The firm is starting to report Google Cloud operating income on its own in Q4. This means the company wants to highlight its greatness. It will take market share from AWS. A star of the quarter was YouTube ads which were $5.04 billion which beat estimates for $4.39 billion. That was 32% yearly growth. 

Many been noticing an increase in ad load. The company is trying to monetize YouTube as much as possible. It has almost no serious competitors unless you consider TikTok to be a new competitor.

COVID-19 Update

The market seems to be unable to focus on more than 1 thing at a time. Apparently, the election makes the pandemic unimportant for a few days. It’s good to follow the pandemic when the market isn’t because it will quickly get back to that in a couple weeks. Big news event is still the phase 3 trial update from Pfizer in 3 weeks.

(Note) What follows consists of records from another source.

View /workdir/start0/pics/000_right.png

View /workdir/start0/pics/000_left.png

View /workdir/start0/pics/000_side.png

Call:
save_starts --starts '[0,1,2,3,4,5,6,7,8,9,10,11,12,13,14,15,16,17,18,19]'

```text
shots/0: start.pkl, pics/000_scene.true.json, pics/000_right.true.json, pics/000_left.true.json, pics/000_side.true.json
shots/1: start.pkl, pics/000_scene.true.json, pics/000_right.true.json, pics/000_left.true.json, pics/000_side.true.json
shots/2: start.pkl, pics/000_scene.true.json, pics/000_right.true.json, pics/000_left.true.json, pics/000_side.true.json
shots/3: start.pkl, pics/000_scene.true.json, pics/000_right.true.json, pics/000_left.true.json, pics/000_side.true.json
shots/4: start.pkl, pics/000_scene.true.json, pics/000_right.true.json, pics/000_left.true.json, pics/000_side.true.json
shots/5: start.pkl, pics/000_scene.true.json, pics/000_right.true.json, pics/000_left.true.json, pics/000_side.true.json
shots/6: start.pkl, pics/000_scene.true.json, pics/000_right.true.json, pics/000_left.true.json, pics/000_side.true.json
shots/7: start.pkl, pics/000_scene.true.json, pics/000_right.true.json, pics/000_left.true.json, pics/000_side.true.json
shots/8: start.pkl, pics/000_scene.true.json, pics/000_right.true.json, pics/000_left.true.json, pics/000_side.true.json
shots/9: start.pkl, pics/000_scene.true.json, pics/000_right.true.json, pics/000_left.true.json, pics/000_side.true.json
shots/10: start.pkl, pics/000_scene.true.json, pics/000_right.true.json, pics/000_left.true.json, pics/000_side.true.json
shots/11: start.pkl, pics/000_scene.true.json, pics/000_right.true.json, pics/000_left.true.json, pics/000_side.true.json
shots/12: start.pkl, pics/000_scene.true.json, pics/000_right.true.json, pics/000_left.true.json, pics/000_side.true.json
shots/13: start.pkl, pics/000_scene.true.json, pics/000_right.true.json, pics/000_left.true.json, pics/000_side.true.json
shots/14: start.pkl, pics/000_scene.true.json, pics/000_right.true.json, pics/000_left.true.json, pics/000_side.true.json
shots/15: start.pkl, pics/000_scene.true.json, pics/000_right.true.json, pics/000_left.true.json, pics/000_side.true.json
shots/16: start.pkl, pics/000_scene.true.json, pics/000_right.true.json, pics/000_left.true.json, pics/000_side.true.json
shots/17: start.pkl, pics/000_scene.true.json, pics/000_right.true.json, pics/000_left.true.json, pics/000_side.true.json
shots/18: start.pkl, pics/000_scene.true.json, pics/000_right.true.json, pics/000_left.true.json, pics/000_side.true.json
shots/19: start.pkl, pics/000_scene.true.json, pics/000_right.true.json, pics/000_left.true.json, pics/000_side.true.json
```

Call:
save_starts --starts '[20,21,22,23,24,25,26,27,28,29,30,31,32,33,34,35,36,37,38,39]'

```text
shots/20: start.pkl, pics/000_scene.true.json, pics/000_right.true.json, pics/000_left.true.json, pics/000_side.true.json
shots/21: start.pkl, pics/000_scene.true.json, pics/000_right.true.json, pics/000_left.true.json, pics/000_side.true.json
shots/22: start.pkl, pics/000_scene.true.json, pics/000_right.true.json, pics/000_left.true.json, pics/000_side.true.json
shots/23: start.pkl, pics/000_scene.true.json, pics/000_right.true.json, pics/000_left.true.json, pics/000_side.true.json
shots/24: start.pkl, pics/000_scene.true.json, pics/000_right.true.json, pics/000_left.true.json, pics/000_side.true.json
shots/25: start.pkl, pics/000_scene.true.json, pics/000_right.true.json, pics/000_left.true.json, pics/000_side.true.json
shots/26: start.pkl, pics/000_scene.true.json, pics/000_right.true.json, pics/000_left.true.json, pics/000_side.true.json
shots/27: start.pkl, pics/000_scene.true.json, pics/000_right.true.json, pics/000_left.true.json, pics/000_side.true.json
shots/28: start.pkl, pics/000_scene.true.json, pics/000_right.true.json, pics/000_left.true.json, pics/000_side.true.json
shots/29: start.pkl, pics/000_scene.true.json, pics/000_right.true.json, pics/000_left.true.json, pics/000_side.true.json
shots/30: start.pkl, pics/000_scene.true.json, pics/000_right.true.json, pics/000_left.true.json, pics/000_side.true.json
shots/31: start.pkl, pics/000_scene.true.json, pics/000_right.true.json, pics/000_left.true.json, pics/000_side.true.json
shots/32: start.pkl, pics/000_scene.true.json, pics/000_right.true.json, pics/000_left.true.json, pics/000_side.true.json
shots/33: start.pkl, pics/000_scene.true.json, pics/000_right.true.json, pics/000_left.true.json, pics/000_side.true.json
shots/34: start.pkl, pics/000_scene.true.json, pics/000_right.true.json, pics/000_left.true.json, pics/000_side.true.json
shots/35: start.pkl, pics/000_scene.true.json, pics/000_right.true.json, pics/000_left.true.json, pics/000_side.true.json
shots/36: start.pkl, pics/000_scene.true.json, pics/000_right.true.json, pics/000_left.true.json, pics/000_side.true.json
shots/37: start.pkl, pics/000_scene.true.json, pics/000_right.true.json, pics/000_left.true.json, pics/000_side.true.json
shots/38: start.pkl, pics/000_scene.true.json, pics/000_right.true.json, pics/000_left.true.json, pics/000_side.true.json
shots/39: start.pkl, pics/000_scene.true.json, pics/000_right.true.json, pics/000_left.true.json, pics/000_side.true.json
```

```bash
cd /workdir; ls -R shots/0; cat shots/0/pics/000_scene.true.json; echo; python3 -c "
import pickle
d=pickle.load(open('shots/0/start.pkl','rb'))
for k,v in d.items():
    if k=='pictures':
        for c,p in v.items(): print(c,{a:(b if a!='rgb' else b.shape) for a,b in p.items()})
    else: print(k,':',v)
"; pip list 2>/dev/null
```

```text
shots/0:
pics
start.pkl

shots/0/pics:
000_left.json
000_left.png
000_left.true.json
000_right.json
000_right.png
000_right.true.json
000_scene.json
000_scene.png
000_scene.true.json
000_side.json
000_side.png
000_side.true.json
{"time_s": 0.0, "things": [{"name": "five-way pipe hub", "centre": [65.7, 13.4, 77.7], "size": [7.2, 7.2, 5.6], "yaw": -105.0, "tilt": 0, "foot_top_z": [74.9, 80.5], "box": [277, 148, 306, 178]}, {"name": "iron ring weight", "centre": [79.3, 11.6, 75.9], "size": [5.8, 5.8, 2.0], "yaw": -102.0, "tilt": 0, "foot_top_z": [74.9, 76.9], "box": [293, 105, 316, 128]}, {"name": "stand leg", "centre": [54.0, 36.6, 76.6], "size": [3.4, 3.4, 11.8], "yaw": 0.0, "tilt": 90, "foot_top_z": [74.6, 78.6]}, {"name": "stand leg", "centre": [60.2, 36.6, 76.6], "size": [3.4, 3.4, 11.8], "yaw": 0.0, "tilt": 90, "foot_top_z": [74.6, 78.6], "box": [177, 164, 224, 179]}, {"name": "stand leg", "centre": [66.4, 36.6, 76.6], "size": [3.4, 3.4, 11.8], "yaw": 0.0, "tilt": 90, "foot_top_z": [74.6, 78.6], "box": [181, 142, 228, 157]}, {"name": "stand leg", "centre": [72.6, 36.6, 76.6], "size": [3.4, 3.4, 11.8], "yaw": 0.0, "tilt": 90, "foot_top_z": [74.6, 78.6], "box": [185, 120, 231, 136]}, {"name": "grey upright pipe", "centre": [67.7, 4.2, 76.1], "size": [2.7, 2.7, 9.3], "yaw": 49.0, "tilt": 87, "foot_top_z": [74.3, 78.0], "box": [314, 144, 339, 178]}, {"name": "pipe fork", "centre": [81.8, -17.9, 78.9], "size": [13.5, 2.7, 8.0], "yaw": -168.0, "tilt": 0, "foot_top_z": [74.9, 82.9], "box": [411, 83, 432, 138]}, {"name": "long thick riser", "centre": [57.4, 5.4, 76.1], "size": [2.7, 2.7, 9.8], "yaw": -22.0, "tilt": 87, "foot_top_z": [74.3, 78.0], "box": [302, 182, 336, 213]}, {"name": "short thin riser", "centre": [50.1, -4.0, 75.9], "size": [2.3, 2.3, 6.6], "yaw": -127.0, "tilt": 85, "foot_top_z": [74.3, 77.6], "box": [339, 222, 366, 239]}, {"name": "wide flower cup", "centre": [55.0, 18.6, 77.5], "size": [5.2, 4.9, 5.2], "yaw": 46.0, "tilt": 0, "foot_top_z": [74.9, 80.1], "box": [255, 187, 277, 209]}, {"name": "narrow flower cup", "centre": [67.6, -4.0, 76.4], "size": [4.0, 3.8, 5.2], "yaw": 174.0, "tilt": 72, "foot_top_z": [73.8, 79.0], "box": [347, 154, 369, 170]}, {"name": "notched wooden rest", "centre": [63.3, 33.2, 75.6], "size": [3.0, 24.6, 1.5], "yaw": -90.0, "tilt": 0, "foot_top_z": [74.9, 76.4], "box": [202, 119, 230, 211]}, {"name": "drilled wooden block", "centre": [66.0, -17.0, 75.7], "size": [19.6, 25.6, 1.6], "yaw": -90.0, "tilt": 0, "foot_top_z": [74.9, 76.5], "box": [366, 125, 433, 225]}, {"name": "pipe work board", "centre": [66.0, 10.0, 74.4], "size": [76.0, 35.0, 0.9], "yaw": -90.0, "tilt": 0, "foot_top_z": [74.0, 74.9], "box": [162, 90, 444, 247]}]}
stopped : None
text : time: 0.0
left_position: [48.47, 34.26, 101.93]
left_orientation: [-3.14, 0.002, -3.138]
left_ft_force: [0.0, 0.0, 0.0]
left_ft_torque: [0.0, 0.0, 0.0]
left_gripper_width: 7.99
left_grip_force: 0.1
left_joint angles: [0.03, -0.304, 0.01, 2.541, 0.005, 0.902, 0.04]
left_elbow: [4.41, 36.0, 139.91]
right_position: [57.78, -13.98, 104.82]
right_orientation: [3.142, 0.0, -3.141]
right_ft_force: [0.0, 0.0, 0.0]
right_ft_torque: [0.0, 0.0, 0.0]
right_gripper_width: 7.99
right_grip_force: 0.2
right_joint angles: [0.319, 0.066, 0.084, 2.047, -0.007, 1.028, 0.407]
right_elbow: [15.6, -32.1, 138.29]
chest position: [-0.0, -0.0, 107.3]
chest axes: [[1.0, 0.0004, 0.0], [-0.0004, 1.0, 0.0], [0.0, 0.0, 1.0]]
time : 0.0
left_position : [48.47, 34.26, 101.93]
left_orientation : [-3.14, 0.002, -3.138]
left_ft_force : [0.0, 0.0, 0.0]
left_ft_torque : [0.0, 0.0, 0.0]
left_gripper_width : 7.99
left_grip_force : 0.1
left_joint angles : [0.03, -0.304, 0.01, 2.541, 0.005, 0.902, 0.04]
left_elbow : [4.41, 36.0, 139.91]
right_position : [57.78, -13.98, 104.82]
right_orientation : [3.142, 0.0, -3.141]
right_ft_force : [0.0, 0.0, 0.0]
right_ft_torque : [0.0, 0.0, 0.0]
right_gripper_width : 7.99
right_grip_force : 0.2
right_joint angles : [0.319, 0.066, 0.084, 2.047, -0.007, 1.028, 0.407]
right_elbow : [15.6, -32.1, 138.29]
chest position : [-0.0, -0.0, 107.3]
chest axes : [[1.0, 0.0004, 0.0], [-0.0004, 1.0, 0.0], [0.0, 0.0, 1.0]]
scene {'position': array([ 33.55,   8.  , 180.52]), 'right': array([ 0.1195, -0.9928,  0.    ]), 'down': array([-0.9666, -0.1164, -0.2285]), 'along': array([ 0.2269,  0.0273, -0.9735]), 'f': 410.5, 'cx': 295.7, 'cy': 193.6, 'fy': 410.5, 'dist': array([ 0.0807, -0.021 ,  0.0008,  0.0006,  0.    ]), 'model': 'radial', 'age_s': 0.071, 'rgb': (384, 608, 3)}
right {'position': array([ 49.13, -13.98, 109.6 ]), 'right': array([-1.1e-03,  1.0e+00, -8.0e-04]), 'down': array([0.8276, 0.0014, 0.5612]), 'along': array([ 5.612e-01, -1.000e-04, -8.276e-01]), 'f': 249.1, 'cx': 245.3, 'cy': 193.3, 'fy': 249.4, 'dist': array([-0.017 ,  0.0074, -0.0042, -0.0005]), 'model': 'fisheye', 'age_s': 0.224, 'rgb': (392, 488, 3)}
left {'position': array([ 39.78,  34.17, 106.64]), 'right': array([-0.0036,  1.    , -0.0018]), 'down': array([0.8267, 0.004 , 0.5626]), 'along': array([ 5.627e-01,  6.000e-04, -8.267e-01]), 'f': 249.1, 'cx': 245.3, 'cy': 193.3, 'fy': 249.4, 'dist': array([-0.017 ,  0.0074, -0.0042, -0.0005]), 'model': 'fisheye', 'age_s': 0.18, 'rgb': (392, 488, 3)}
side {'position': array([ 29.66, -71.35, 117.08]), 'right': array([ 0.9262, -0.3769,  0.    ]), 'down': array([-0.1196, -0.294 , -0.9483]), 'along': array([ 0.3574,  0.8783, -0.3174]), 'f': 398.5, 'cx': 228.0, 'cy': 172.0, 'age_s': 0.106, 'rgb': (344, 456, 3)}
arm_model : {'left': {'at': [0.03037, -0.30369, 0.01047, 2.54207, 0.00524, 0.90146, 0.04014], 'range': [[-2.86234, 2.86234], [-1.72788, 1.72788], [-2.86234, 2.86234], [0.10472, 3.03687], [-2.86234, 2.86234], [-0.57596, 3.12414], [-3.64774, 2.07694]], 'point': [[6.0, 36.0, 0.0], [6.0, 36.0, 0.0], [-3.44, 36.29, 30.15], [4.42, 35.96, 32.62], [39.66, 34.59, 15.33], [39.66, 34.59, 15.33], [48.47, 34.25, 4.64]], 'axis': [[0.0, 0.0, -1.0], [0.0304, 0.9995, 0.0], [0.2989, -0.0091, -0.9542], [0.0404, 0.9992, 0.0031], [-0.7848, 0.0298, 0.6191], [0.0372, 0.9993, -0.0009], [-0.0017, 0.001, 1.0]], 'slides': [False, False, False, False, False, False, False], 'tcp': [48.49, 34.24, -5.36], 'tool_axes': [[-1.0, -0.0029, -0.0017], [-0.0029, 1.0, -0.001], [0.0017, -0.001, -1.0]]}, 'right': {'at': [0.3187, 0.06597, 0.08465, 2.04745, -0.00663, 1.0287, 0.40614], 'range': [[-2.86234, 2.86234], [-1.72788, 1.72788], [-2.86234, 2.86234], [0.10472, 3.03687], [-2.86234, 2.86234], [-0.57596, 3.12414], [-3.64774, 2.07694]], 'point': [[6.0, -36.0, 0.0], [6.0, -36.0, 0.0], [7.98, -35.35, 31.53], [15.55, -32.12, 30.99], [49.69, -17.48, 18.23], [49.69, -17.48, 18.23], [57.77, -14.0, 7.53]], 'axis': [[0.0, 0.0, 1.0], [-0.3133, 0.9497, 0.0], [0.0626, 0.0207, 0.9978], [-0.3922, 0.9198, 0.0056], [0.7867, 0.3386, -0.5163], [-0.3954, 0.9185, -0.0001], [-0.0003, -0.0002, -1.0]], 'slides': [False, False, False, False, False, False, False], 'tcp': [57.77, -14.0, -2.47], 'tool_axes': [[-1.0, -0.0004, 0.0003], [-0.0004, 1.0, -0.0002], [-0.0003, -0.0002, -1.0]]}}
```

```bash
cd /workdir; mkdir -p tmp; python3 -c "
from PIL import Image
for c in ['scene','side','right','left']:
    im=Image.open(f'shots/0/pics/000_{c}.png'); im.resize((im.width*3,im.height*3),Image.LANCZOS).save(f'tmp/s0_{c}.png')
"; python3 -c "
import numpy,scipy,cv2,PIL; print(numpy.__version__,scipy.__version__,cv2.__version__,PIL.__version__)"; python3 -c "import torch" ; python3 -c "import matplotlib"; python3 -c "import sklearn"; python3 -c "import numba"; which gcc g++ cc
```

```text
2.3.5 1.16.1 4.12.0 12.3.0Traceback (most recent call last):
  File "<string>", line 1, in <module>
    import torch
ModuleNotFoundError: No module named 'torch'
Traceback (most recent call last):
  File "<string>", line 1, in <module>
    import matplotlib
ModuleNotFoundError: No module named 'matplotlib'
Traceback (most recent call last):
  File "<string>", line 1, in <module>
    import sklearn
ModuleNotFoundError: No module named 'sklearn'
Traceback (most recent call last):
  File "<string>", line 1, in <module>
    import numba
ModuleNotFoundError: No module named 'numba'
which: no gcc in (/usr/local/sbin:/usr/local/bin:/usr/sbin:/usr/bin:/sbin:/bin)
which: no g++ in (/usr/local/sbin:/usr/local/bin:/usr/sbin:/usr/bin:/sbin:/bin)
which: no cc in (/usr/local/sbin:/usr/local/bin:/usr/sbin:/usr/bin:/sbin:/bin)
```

On Tuesday, there were 86,507 new cases. 7 day average of cases in Wisconsin rose from 4,464 to 4,537 which shows slower, but steady growth still. Hospitalizations are quickly becoming a major problem. There were 50,340 on Tuesday which suggests this total will surpass the 60,000 peak in July. 

7 day average of deaths increased slightly to 845. This low average suggests treatment in hospitals has improved a lot since the summer. It will only improve further as the months go on. Obviously, we’d still love treatment that cuts the deaths to a miniscule total.